В жизни я еще так не радовался возможности убраться из-за стола! И, кстати, впервые в доме Умляутов у меня появилось ощущение, что тут действительно кто-то умирает.
Уже стемнело, и задний двор освещала только лампочка на веранде. Мы опрыскивали и опрыскивали, пока обе канистры с гербицидом не опустели. Гуннар ничего не говорил, как будто прихватил с собой из столовой свое молчание. У меня просто крышу сносило, ведь это было как с его папой — непонятно, о чем он думает, что чувствует... И хотя я поклялся самому себе, что не буду допытываться, но не смог сдержаться и задал больной вопрос:
— Сдается мне, с вашим отцом что-то не так?
Гуннар хохотнул.
— «Сдается»! Забавное словцо...
Это все. Не «какое твое дело?» или не «пошел бы ты куда подальше». Просто отмел мой вопрос, как будто я ни о чем не спрашивал.
Он скользнул взглядом по инструкции на канистре с гербицидом.
— Тут говорится, что растения увянут через пять дней, и тогда их легко можно удалить.
— Если нам придется ждать с удалением до следующих выходных, то надо бы отстегнуть беднягам пару лишних дней жизни. — Я засмеялся собственной шутке.
— Не смешно.
— Извини.
По правде сказать, я и сам уже не понимал, над чем можно смеяться, а над чем нельзя.
Момент получился слишком неловкий, и я попытался найти выход:
— Да, кстати — кажется, в школе есть еще ребята, которые хотели бы подарить время, если тебе еще нужно.
— Конечно нужно. Как сказал Натаниэль Хоторн: «Стремление накопить как можно больше драгоценных мгновений жизни есть основной инстинкт человека».
С таким его деловым подходом легко можно было забыть, что речь идет о нем самом, а не о ком-то другом. Словно конец жизни для него — всего лишь мелкая неприятность.
— Тебя это никогда... э... не пугает? — осмелился я.
Он ответил не сразу.
— Меня многое пугает, — проговорил он наконец. Затем взглянул на неоконченный могильный памятник, торчащий посреди обреченной растительности. — М-да, похоже, придется все начать сначала.
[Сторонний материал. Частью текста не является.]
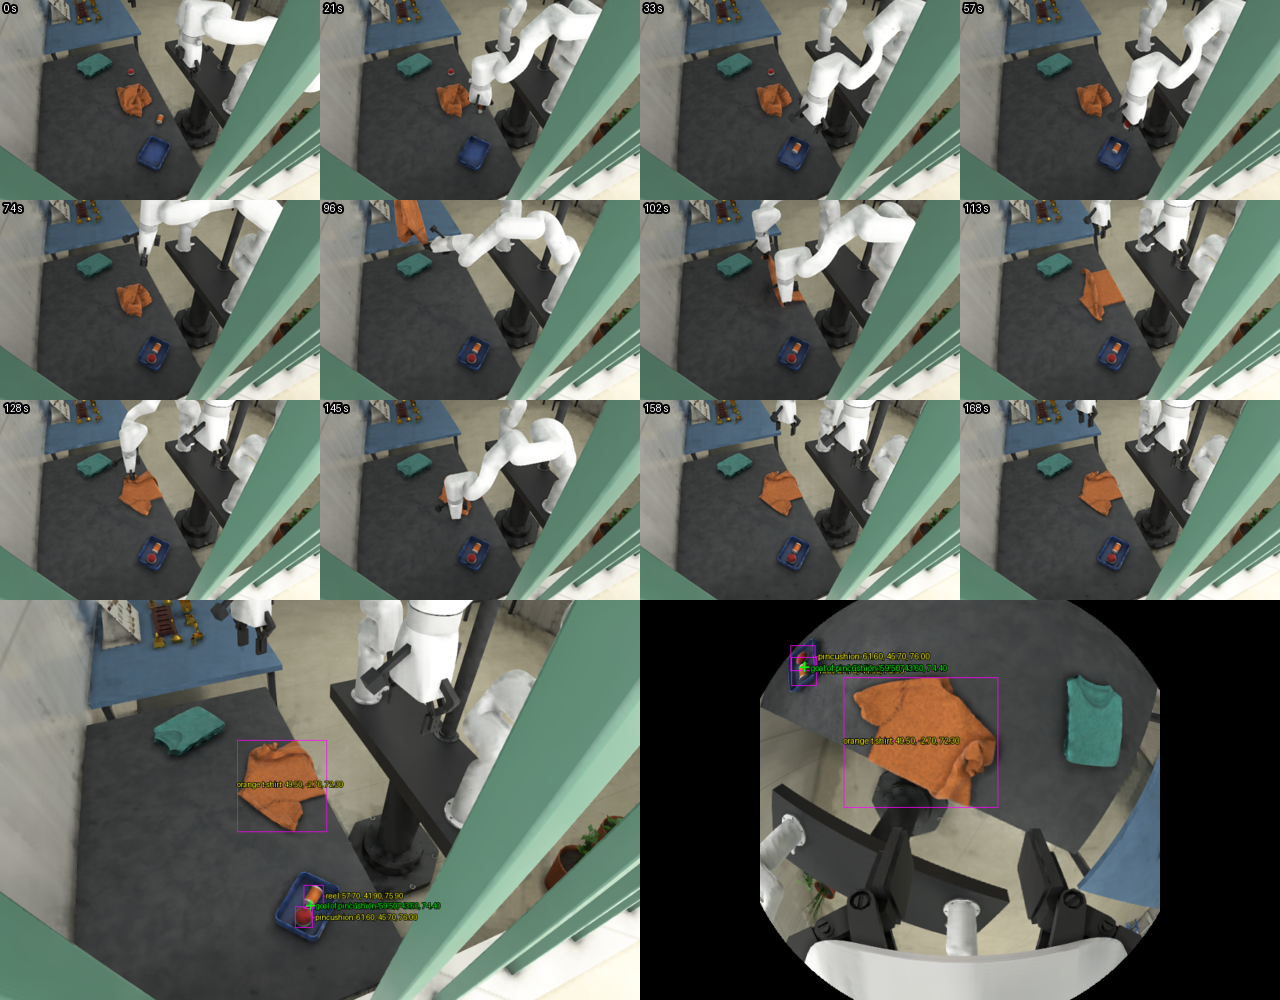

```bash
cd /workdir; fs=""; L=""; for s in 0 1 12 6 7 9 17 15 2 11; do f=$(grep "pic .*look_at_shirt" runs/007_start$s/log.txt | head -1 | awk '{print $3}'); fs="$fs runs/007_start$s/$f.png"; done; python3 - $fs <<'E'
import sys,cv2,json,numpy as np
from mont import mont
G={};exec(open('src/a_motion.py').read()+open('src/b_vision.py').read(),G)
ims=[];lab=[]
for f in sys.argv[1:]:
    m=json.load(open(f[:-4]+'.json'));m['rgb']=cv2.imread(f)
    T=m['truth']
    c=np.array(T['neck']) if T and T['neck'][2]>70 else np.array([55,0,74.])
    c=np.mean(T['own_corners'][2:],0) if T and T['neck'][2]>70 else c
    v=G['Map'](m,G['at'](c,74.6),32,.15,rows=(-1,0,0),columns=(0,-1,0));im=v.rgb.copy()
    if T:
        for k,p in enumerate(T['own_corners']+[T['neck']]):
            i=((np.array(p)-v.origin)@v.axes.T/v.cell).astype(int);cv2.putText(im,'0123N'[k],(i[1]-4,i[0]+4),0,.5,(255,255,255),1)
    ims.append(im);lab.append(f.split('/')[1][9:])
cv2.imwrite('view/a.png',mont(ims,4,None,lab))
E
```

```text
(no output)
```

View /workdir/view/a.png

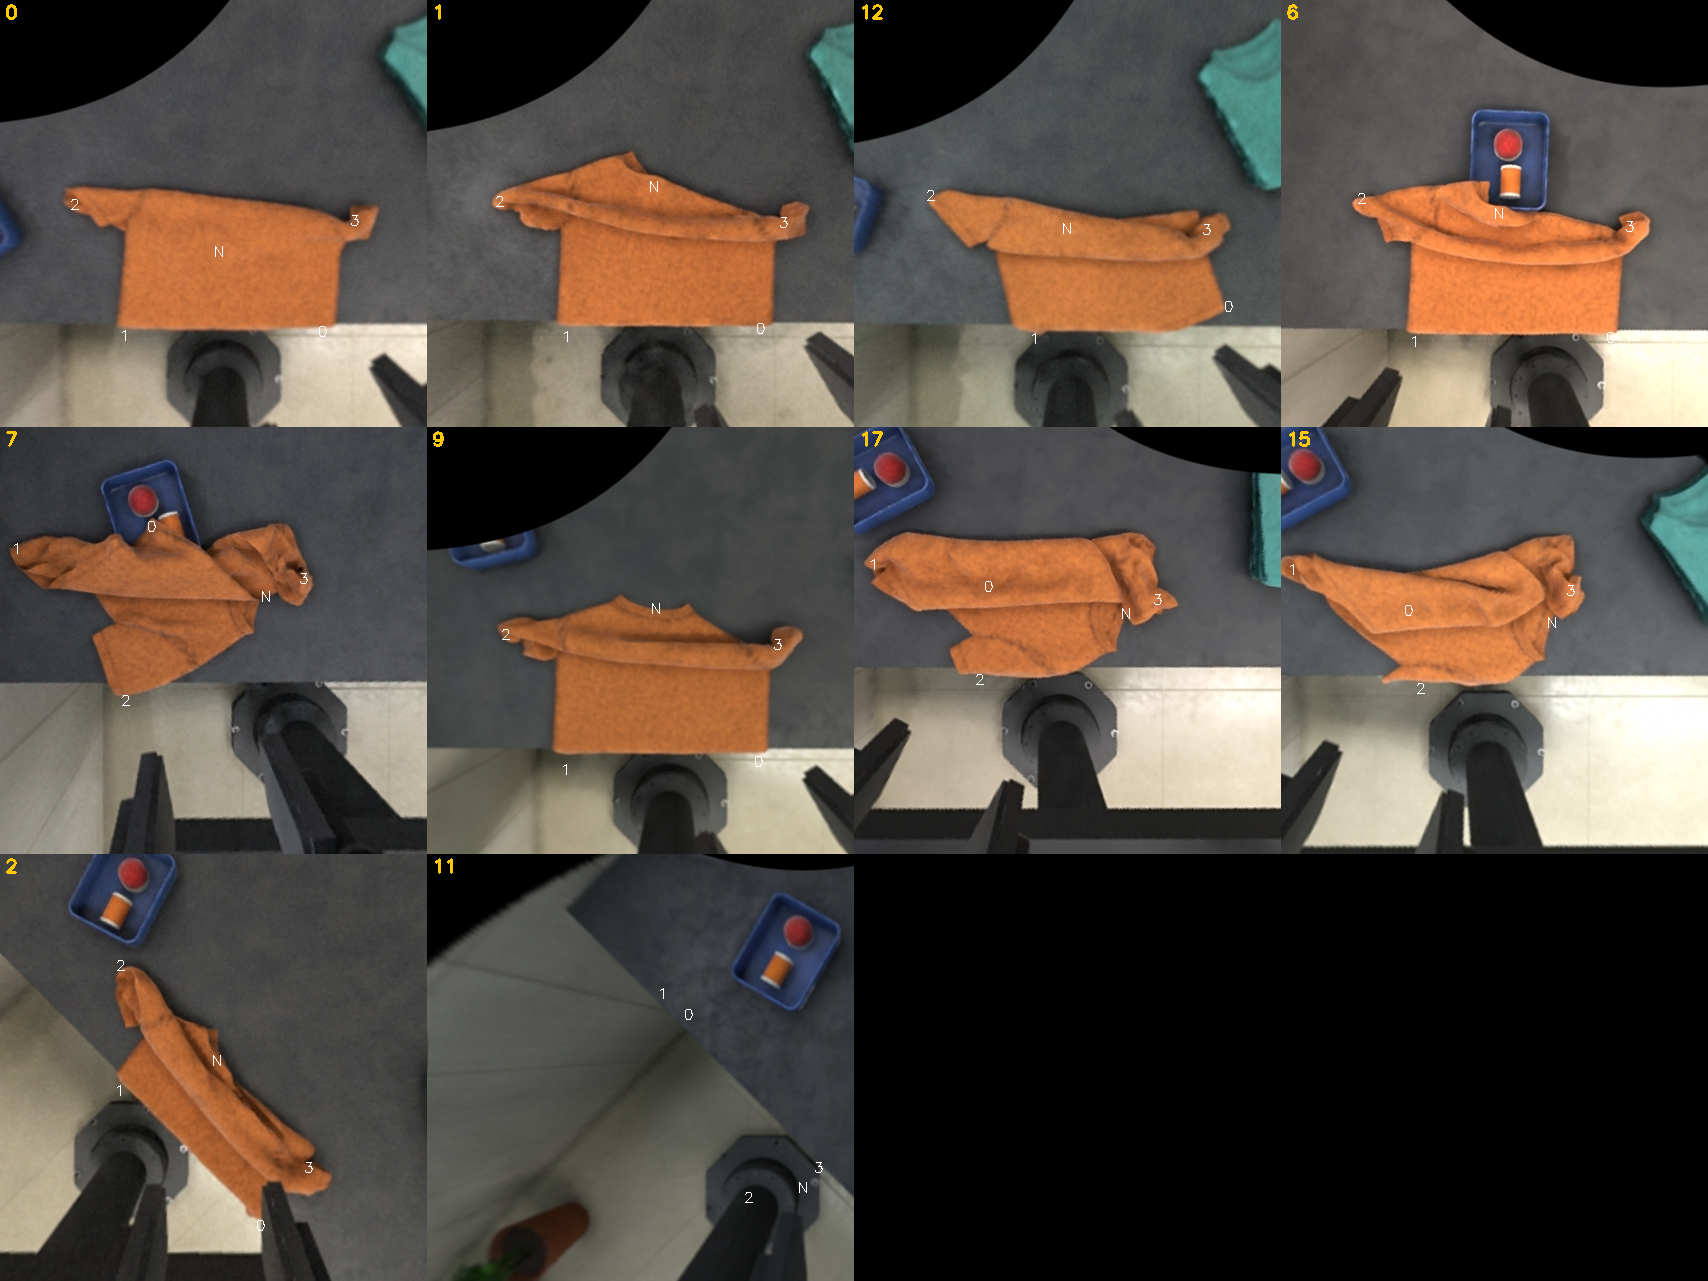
Перед уходом я остановился у комнаты Кирстен. Сестра Гуннара сидела за письменным столом и делала уроки. Должно быть, она из тех прилежных учеников, которые делают домашку в субботу. Я постучал, хотя дверь была открыта. Что поделаешь, врожденный инстинкт: нельзя входить в девичью комнату без приглашения; и даже если тебя пригласили, держись у входа — ну разве что вы с ней в родстве... или ее родителей нет дома.
— Привет, — сказал я. — Что изучаешь?
— Химию.
— Ту, которая между нами? — подмигнул я.
Она заулыбалась. Надо сказать, ее стратегия «ты такой милый, когда смущаешься» — просто находка. Все равно что вручить мне лицензию на слова, которые я в жизни бы не решился сказать девушке, потому что чем больше я смущался, произнося их, тем больше это работало мне на руку.
Я вошел в комнату, и ее хозяйка чуть-чуть развернула стул в мою сторону. Опьяненный успехом своей «химической» реплики, я даже подумывал набраться наглости и усесться на краешек кровати Кирстен... но вовремя сообразил, что на том наша беседа и закончится, поскольку в моей голове поселится только одна-единственная мысль: «О Боже, я сижу на кровати Кирстен Умляут!» — и станет повторяться бессчетные разы, словно гималайские мантры моей сестренки. Чего доброго, возьму и залевитирую. Кирстен кондрашка хватит.